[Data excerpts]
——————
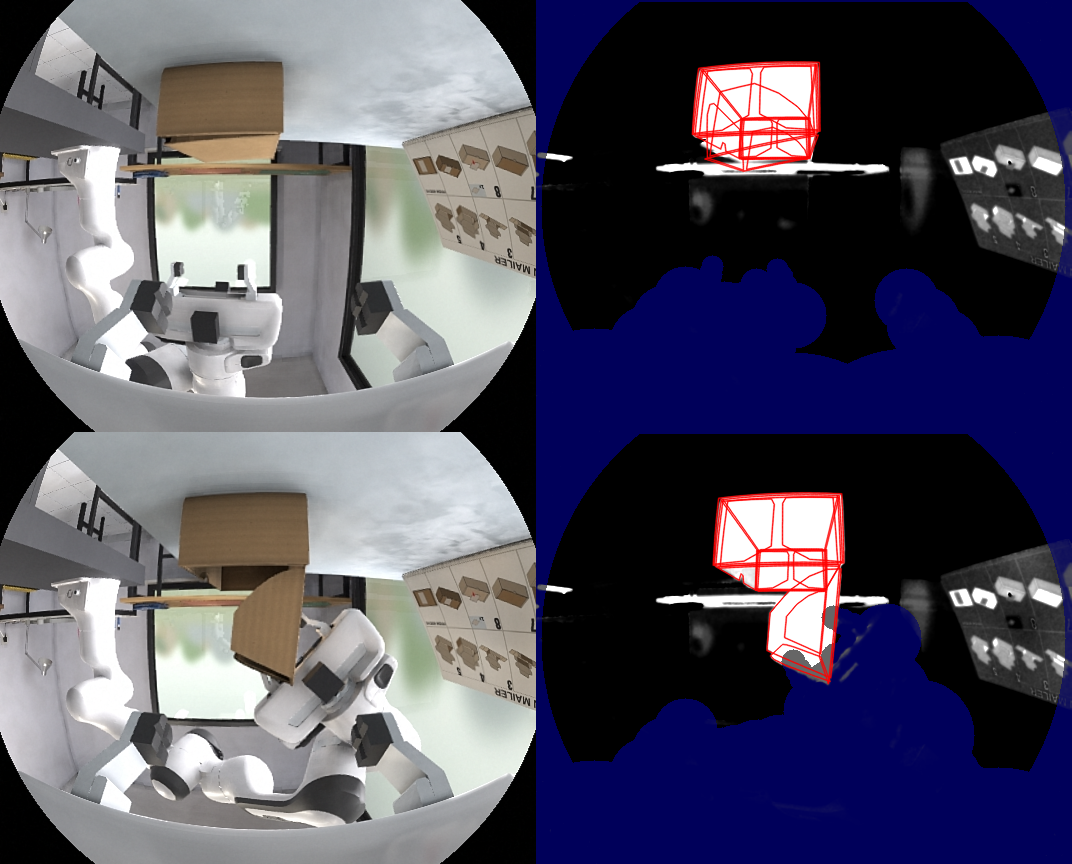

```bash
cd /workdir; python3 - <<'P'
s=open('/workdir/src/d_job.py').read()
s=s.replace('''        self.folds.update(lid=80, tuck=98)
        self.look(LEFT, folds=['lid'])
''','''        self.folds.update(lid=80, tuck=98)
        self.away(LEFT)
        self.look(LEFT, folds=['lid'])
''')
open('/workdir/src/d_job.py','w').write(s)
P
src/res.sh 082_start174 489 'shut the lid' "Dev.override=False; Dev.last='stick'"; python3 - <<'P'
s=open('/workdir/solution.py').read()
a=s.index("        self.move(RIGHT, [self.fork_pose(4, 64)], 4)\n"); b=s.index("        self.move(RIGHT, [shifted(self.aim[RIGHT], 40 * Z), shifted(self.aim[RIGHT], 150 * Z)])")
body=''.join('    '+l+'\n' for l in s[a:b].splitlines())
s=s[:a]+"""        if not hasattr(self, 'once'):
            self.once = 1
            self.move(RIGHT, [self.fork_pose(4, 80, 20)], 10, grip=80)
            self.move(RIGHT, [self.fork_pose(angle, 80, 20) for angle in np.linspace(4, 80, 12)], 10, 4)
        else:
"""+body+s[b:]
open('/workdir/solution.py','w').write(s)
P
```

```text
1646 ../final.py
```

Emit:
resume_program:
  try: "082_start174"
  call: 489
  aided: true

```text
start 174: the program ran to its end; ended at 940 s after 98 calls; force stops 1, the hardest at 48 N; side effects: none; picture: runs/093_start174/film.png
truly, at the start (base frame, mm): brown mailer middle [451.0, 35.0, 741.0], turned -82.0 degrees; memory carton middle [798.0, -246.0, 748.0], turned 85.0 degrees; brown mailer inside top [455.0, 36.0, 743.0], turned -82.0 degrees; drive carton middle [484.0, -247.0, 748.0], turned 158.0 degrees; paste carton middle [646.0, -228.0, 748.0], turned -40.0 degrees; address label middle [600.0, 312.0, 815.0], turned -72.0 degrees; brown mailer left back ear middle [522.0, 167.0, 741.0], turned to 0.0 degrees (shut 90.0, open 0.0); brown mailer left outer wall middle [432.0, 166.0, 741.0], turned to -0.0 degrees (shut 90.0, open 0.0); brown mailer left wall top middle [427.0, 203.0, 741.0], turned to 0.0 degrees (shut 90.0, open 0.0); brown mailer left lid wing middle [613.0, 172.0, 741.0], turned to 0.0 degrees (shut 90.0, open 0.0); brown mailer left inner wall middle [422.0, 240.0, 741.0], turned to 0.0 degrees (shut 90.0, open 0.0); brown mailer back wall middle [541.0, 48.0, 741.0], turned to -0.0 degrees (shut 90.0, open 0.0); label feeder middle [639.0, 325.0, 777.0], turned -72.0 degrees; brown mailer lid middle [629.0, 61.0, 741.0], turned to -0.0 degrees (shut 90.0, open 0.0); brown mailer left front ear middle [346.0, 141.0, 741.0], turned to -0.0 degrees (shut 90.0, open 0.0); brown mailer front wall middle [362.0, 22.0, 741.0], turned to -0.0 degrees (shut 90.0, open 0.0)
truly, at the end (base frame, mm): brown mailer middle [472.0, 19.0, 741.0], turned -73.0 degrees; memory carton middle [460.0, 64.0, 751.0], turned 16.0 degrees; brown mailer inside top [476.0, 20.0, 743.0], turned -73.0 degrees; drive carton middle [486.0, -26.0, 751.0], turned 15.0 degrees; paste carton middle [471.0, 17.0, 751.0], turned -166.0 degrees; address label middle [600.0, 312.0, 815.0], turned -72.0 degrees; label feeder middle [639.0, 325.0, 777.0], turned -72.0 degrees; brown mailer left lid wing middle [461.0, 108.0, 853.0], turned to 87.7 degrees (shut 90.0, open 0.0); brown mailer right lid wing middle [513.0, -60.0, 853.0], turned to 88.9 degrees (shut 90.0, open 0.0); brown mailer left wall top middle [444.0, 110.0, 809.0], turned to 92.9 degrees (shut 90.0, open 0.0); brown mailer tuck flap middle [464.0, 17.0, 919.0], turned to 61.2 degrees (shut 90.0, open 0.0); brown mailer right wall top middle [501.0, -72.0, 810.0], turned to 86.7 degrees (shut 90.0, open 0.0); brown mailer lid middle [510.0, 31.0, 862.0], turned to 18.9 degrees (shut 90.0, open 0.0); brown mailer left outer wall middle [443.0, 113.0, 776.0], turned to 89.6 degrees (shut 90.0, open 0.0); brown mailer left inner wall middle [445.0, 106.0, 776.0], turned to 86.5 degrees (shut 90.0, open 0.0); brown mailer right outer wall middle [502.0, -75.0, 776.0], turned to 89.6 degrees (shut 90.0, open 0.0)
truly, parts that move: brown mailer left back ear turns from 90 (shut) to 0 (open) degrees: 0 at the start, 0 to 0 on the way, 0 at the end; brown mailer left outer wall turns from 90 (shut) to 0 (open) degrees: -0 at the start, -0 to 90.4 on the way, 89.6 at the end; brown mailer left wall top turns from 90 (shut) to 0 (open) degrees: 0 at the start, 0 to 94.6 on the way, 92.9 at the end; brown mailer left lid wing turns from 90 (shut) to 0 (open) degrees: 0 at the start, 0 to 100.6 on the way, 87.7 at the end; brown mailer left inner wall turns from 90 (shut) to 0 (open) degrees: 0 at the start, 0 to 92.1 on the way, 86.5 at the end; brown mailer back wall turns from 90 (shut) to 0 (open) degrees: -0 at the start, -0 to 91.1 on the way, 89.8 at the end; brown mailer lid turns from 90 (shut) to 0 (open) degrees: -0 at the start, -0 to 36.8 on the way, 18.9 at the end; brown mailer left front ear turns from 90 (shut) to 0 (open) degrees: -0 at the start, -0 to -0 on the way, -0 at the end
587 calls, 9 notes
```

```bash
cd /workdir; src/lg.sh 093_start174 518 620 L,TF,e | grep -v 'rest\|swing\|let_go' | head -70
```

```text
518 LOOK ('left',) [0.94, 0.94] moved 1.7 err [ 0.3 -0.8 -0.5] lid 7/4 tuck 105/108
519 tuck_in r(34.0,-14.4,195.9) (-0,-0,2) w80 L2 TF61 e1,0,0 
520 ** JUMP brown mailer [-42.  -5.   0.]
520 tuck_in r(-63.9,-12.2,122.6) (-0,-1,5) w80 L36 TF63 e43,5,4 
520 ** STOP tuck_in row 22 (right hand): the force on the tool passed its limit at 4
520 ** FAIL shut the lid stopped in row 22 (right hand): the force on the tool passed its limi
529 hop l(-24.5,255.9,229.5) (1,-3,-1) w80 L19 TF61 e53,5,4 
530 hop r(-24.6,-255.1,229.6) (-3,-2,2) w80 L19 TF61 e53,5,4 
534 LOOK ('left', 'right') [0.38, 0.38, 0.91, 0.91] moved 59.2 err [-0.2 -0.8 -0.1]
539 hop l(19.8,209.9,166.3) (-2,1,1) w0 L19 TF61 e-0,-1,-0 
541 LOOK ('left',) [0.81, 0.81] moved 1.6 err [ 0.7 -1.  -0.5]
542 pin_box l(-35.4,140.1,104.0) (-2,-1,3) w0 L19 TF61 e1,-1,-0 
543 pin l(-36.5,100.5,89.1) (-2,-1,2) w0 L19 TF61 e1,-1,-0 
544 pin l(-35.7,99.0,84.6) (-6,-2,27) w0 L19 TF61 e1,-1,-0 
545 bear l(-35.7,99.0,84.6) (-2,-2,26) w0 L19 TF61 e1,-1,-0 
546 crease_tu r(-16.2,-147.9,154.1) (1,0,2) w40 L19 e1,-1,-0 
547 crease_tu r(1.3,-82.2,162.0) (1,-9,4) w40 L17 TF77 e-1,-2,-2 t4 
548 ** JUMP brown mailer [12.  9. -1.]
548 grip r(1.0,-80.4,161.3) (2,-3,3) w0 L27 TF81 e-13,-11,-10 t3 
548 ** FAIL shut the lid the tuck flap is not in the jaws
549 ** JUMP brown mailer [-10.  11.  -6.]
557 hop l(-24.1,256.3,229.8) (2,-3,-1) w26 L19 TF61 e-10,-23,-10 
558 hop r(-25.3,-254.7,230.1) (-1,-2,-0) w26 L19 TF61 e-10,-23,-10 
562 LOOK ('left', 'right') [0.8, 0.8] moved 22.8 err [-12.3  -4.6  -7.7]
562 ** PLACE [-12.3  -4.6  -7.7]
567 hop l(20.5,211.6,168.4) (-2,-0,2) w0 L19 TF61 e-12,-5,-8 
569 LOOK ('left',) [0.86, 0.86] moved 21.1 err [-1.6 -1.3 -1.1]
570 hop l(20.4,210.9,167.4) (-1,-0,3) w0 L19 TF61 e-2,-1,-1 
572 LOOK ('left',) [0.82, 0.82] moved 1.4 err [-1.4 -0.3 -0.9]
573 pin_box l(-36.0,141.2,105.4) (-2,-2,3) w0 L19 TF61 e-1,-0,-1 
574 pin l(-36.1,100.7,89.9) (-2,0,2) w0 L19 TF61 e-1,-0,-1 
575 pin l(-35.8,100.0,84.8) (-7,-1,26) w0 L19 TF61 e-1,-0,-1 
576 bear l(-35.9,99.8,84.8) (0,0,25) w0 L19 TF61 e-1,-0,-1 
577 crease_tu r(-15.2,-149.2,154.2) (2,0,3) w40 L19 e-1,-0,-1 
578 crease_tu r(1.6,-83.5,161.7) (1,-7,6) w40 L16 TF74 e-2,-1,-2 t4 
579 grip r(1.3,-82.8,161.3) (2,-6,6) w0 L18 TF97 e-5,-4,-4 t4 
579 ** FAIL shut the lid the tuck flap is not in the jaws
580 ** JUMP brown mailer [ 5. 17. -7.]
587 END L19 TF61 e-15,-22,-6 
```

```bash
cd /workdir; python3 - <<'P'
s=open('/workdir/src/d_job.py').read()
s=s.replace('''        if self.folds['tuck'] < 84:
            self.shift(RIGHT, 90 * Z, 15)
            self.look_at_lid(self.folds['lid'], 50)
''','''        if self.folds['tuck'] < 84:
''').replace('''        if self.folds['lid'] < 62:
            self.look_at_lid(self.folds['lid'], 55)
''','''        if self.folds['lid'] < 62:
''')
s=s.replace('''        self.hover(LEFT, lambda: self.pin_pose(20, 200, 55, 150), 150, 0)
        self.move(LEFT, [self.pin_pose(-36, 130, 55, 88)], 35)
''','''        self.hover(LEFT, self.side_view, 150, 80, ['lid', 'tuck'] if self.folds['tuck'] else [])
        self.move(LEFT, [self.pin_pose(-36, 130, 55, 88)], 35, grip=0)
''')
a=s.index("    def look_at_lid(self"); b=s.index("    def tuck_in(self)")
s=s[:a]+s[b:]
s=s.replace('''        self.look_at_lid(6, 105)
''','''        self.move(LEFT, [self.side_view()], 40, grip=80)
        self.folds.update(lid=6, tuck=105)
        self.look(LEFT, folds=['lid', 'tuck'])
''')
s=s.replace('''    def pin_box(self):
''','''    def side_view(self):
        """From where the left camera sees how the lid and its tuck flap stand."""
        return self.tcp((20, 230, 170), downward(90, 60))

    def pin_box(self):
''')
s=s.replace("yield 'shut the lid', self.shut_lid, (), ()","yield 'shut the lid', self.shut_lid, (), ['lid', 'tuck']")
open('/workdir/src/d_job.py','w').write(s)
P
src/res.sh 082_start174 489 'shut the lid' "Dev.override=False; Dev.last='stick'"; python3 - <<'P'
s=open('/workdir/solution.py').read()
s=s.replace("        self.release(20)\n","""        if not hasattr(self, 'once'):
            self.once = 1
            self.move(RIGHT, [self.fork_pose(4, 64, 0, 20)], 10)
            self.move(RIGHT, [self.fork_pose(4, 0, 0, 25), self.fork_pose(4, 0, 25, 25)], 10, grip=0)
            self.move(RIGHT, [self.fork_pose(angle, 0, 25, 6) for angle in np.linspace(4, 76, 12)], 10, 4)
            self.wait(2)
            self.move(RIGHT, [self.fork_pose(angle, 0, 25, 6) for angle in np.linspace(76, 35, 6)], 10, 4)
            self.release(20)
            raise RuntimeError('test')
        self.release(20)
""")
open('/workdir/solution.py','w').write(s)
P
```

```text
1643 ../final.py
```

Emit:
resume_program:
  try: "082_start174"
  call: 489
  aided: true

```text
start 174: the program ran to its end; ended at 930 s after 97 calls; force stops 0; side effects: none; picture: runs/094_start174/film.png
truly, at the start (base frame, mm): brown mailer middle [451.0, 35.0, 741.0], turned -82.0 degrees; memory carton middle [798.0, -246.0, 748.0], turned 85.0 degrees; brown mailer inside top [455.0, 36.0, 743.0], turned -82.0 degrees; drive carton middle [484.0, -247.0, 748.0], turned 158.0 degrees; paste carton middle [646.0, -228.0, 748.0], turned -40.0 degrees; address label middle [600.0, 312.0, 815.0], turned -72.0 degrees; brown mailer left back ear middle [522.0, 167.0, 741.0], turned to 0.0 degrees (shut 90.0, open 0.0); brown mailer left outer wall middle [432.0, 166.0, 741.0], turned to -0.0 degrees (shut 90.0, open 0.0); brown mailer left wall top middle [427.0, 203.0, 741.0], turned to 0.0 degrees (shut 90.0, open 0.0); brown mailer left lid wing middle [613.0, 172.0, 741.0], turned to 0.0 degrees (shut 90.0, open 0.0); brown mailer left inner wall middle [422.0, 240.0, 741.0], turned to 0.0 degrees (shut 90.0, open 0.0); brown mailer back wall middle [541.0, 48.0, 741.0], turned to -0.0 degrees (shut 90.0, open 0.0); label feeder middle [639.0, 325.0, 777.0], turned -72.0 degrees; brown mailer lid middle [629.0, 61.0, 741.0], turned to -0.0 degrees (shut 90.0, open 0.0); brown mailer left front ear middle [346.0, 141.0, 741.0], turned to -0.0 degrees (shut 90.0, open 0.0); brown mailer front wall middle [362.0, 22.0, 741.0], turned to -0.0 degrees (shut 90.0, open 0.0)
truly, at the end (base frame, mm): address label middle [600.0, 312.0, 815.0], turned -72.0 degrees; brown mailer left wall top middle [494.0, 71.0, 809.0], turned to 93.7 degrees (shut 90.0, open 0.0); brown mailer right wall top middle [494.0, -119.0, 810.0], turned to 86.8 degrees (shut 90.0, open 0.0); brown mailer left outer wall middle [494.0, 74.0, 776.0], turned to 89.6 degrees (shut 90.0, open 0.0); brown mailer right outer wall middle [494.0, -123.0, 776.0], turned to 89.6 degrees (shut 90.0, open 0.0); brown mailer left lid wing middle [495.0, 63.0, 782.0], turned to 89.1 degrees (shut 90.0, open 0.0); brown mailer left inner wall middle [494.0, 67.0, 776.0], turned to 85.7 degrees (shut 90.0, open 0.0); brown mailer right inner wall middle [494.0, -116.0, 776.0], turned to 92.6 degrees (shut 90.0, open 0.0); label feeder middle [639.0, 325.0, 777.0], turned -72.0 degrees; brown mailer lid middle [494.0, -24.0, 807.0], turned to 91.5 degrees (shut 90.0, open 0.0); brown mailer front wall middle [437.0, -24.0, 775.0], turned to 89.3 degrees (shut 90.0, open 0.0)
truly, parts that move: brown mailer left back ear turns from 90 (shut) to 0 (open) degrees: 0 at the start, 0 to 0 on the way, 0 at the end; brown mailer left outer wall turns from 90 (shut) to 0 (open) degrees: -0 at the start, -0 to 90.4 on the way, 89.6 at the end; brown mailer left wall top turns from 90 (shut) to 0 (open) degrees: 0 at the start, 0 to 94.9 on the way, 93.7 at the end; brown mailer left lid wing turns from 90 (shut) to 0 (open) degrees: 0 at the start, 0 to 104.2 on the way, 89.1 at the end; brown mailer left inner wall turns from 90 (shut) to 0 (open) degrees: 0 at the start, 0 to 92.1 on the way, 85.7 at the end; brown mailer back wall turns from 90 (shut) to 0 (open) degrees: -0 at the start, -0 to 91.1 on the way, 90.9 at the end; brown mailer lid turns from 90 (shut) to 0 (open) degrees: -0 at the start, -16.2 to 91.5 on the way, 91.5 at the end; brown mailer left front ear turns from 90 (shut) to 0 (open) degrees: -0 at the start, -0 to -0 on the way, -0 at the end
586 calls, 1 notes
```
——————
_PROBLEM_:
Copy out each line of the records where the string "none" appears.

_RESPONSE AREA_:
start 174: the program ran to its end; ended at 940 s after 98 calls; force stops 1, the hardest at 48 N; side effects: none; picture: runs/093_start174/film.png
start 174: the program ran to its end; ended at 930 s after 97 calls; force stops 0; side effects: none; picture: runs/094_start174/film.png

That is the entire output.